Alicia Peaker is currently the CLIR/DLF Postdoctoral Fellow in the Digital Liberal Arts at Middlebury College. She successfully defended her dissertation, ‘Our English Ground’: Women, Literature, and the Environment, 1900-1950, at Northeastern University in April 2014. During her tenure as a graduate student she organized six graduate conferences and served as the PhD representative and Vice-President of the English Graduate Student Association. She has also worked as the Project Co-Director for OurMarathon: The Boston Bombing Digital Archive, the Project Manager for The WomenWriters Project, and the Development Editor for GradHacker at Inside Higher Ed.
“As a McNair scholar, I had my first experiences with formal mentorship. The summer grant I received from McNair allowed me to focus on drafting a strong writing sample and preparing for the rigors of graduate education while working closely with a faculty mentor. For the first time in my life, I was getting deeply valuable feedback on my research and writing. Perhaps even more valuable to my development as a scholar were my experiences with my cohort. My colleagues came from similar backgrounds but also, like me, were determined to pursue higher education in spite of the barriers. We formed reading groups, writing groups, and general accountability groups to support each other through the grueling PhD application process.

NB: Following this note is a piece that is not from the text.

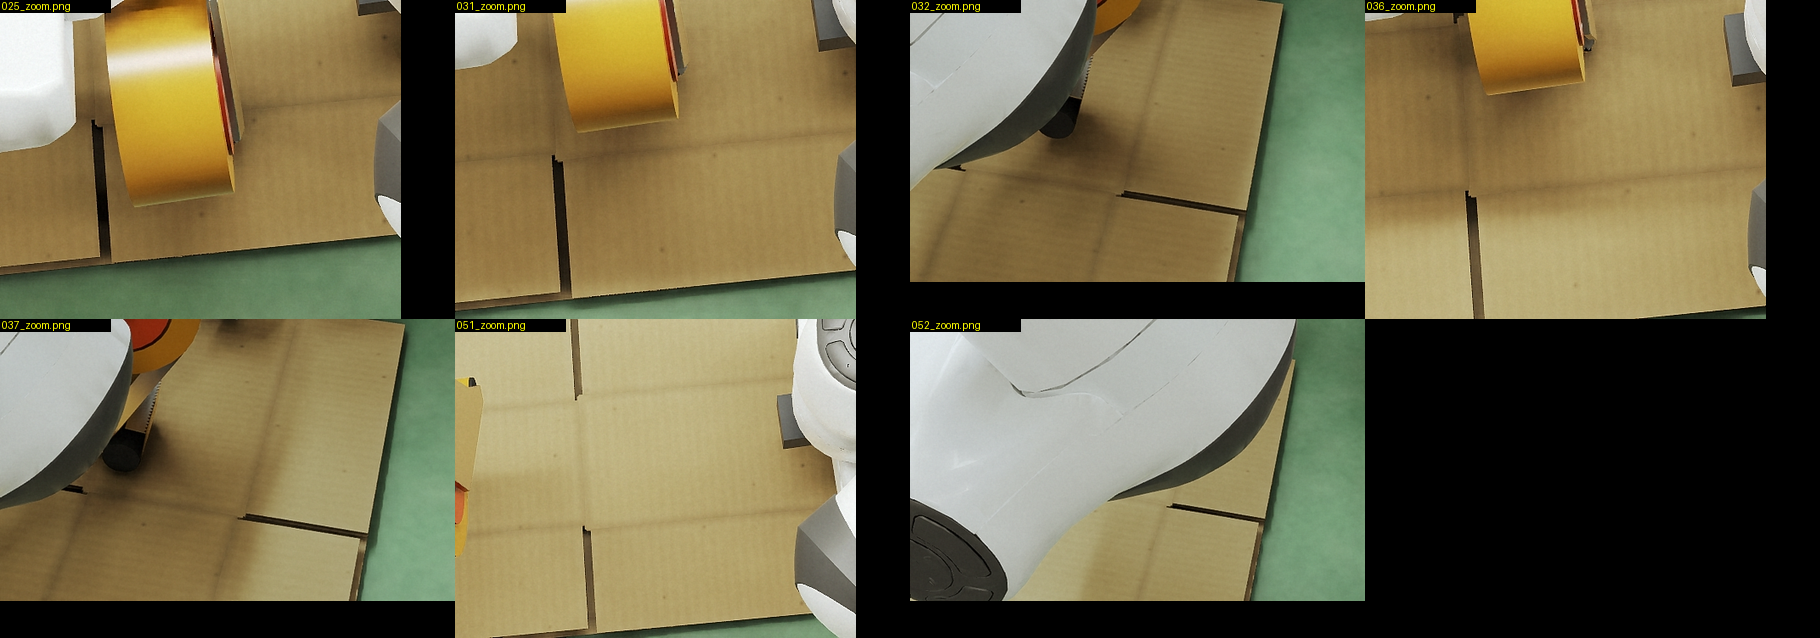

My connection with McNair plugged me into a national network of support unlike any I had experienced before. Recognizing the importance of such networks, I became involved in other communities in graduate school such as the Graduate Consortium of Women’s Studies, Occupy Boston, and the Digital Humanities community. My personal experiences with these diverse networks continually inform both my research and my pedagogy.”